The Keys to the City

As someone who was born, raised, educated, and now currently works in Port of Spain, I often imagine what it would be like if I, a woman, were mayor, instead of the men that continue to dominate that position (Click here to view NALIS’ list of the Mayors of Port of Spain). What would I do to keep the city clean and hospitable to all?

Indulge me in the following flight of fancy.

If I were the mayor of the city, I would:

  • Liaise with the Ministry of Education and other stakeholders to ensure that “caring for our community’s inhabitants, visitors and surroundings” is part of the primary and secondary school curriculum (Social Studies?). Instilling such lessons at an early age is important. It stands to reason that civic-minded children may become civic-minded adults.

  • Consistently maintain Port of Spain’s parks and recreational areas. This includes seating, security, signage, garbage collection and the planting, pruning and watering of shrubs, trees, grounds.
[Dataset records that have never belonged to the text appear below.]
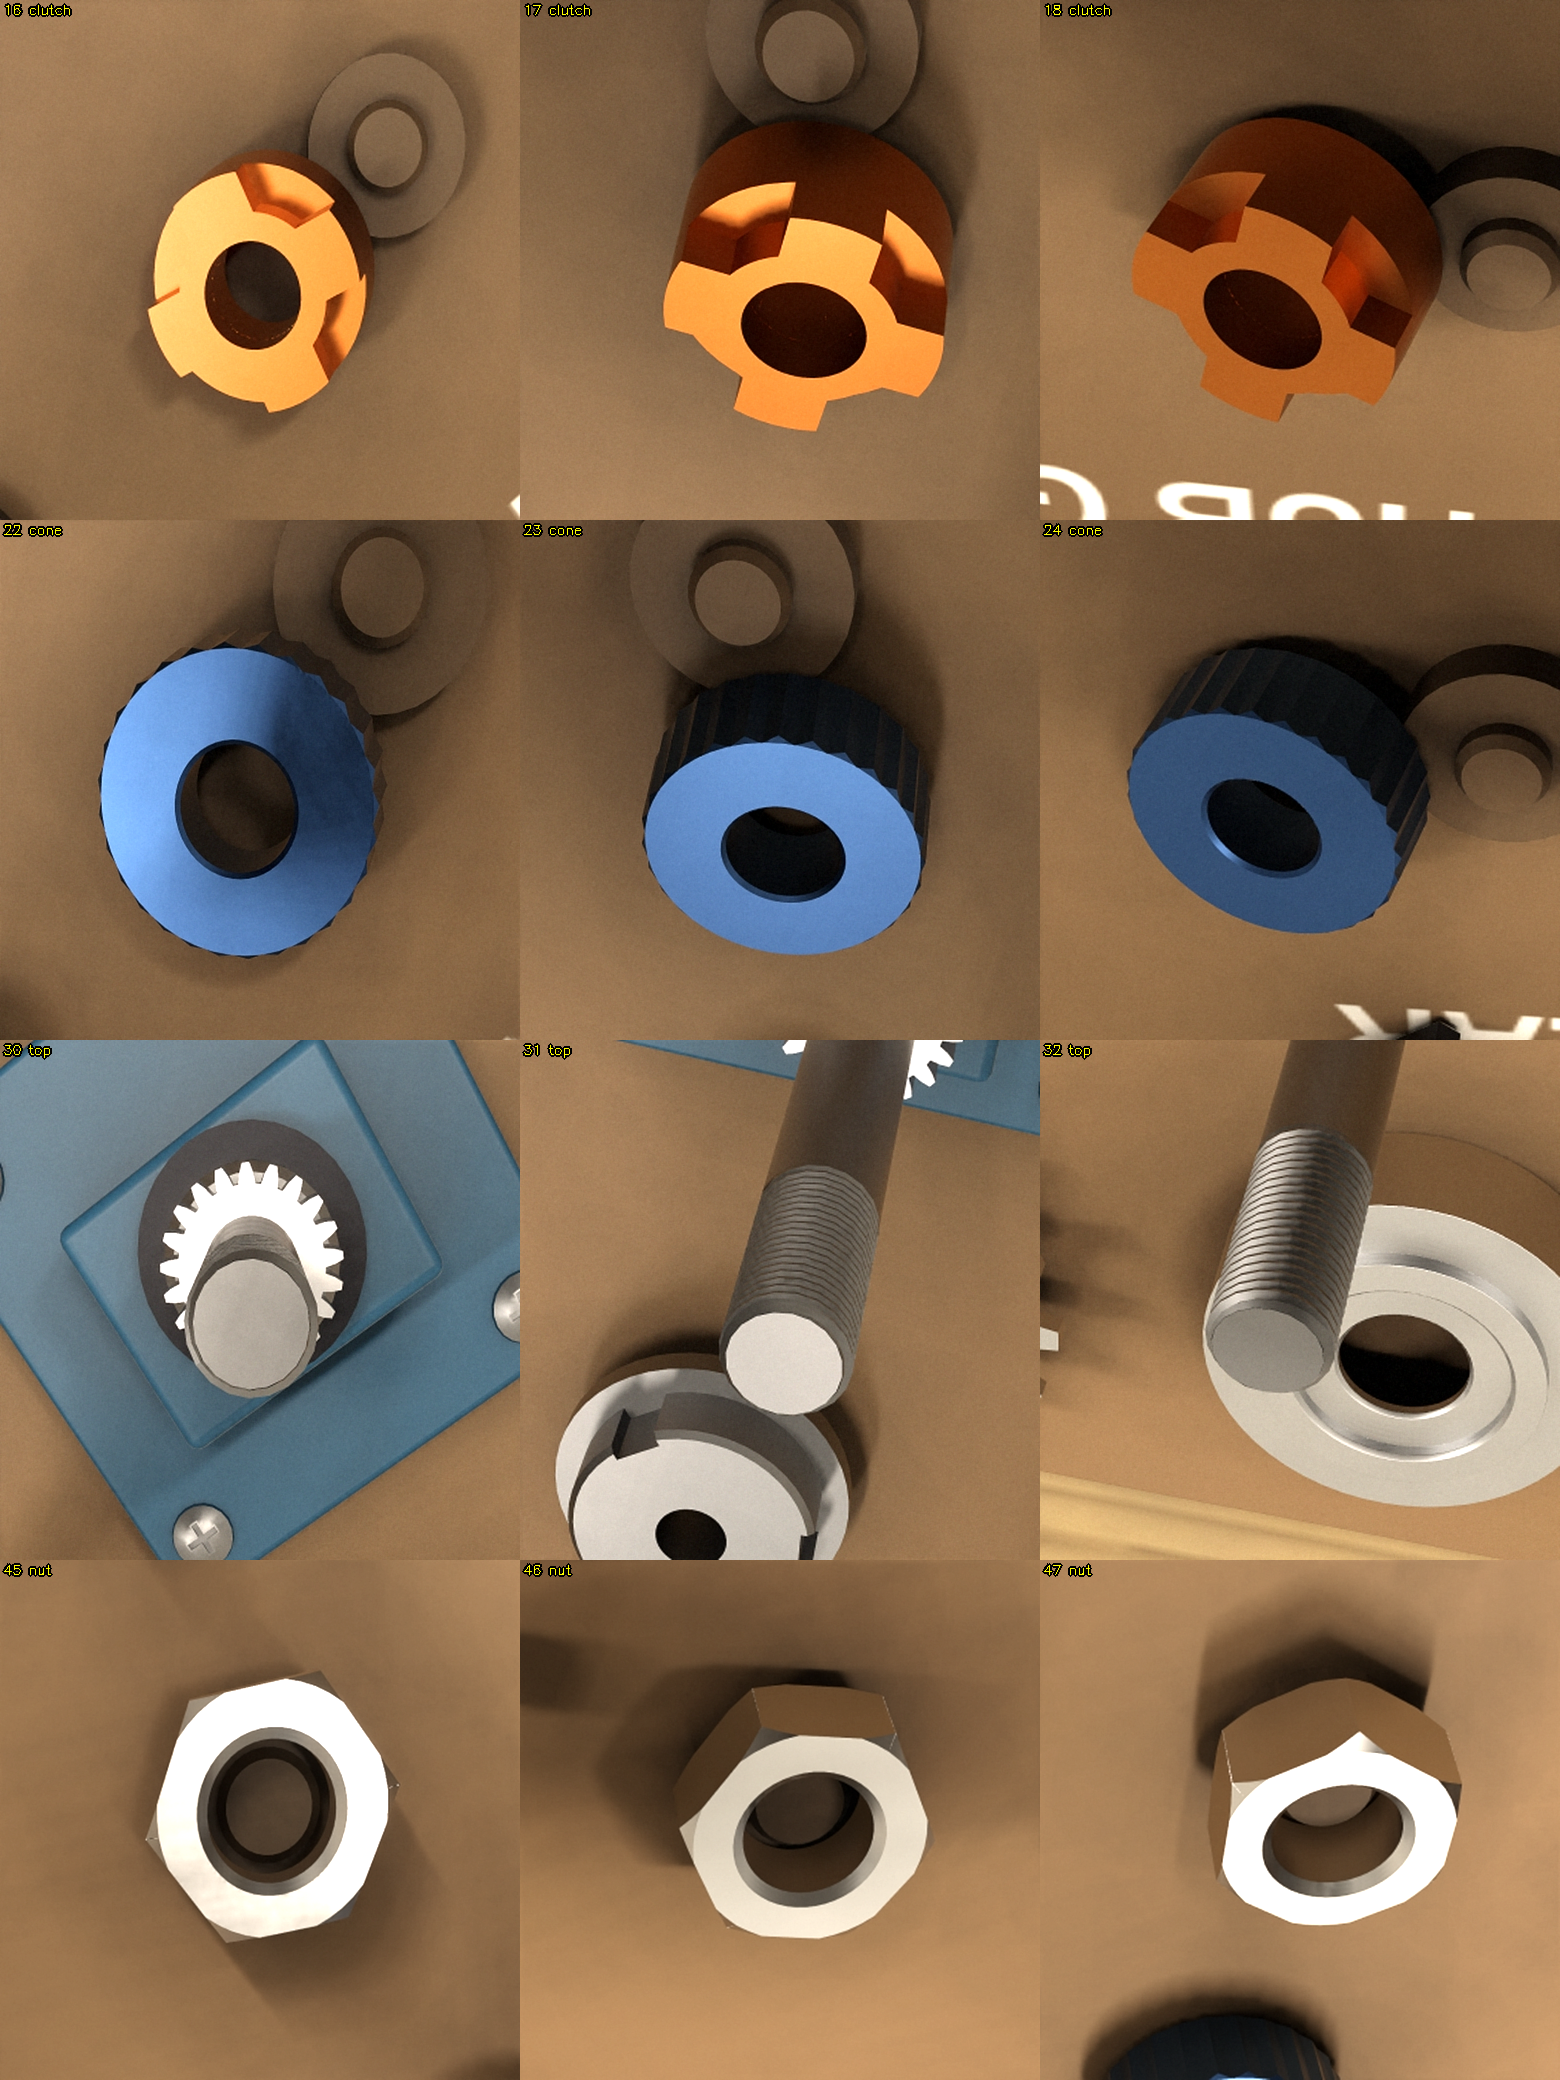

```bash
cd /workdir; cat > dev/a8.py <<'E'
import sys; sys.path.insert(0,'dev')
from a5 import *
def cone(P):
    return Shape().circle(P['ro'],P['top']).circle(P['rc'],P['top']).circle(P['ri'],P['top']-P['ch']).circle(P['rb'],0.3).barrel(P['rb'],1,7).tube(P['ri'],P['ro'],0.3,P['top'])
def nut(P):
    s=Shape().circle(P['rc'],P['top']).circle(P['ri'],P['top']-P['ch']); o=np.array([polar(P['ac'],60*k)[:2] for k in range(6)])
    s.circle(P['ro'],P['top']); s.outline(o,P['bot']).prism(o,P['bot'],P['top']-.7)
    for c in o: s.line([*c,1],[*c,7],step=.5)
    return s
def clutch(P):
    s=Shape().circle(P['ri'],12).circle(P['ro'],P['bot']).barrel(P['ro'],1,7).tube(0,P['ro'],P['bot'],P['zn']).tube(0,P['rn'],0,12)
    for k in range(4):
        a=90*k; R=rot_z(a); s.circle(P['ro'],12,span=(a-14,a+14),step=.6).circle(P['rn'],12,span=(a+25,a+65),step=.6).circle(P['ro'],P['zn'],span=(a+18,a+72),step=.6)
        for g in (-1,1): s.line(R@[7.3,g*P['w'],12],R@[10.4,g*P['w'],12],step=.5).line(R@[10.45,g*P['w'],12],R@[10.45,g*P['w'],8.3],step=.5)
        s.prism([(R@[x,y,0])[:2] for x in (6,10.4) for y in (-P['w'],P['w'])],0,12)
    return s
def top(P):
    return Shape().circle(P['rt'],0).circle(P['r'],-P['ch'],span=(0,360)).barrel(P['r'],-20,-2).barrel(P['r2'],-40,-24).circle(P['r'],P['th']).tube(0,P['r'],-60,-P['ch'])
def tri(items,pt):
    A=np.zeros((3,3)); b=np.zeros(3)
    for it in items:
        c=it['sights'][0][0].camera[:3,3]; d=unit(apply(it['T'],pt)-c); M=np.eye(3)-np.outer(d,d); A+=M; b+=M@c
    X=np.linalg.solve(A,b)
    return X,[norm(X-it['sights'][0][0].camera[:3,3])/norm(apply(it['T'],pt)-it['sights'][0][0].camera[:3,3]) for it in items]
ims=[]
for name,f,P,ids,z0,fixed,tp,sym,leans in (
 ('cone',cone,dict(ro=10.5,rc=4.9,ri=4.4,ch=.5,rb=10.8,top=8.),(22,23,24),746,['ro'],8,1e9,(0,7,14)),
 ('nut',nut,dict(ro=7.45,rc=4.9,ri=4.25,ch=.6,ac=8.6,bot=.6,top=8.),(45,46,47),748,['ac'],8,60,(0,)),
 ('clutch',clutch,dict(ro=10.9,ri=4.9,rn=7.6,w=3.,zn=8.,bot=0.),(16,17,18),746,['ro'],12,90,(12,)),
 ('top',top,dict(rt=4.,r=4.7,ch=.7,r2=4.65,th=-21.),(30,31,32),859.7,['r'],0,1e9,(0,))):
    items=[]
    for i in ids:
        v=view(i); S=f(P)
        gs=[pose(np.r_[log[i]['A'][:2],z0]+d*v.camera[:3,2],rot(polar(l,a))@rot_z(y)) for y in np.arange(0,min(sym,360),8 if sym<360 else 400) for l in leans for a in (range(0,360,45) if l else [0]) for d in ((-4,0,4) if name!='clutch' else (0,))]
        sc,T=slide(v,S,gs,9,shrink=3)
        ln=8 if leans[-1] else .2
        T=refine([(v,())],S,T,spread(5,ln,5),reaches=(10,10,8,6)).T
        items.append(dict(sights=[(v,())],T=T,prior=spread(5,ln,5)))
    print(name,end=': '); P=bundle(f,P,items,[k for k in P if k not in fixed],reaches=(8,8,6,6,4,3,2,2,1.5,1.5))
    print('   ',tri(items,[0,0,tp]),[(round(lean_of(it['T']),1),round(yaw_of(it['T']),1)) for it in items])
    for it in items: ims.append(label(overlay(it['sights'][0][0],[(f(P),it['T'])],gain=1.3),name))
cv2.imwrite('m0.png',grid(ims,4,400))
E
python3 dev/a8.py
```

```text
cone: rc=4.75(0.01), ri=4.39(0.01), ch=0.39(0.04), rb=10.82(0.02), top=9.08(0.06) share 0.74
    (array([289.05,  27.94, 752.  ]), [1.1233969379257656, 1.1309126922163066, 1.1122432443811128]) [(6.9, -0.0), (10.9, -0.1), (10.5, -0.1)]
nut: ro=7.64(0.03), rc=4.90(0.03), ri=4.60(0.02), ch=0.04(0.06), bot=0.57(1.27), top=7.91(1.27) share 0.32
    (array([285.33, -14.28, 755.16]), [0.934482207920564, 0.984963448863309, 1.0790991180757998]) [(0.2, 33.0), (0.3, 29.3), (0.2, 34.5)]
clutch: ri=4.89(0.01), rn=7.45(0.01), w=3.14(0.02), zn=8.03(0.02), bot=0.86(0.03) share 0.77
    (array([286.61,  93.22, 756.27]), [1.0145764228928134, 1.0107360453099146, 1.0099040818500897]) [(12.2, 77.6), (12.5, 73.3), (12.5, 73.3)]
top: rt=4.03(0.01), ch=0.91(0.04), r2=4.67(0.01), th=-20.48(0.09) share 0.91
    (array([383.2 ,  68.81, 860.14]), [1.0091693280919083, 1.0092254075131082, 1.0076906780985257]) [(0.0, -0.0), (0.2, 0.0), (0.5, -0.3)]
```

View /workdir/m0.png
Lord Harris Square is still without its statue and has been in a state of “repair” for the past few months or so.

  • Erect street signage and provide direction information that is clear, accurate and consistent. i) I see that the Secretariat for the Implementation for Spanish has been putting up a number of signs in Spanish, but they must be accompanied by the English versions. ii) What about maps of the city? In my travels to a few major metropolitan cities, it was so useful to refer to the many encased street maps that were conveniently located throughout. iii) I think that the city ambassadors programme is a good idea. Click here to read more about it. But it seems to be mostly geared towards the tourists / foreigners. Ideally, information booths / kiosks could be strategically placed throughout POS (and not just on the Promenade and Frederick Street), offering directions to landmarks, sites of interest, public telephones (more needed, especially the coin-operated ones), public restrooms (more needed), as well as maps, tour and intra-city shuttle services etc. to foreigners and locals alike.

  • Ensure that streets are constantly maintained: no potholes and broken pavements (see below). I still have all of my senses and limbs, but seem to “buss” a skid, trip or fall in POS, every other week, due to a combo of my own clumsiness and moreover, some shoddy maintenance.

  • Make certain that the city is accommodating to the differently-abled. i) Are the pavements and streets wheel-chair accessible or easy for someone on crutches to maneuver? ii) I have my doubts as to whether the “blinking” lights plan makes it easy for the visually-impaired to cross our roads. Would they best be served by traffic lights that actually use all three (3) colours and that incorporate the use of sound-features? iii) Are our signs for streets and major city attractions labeled in Braille or in a font, size and color that is readable by all? Note: Only last year were the disabled granted wheel-chair access to the Hall of Justice. Read the full story here.

  • Commercially sweep and wash the streets daily. It is good to provide employment for people, but no human cleaning activities can be as efficient in getting rid of human and animal waste (see point to follow) as sweeping and washing machines. Cleaners (with the necessary equipment) could still be assigned to maintaining certain street sections throughout the day.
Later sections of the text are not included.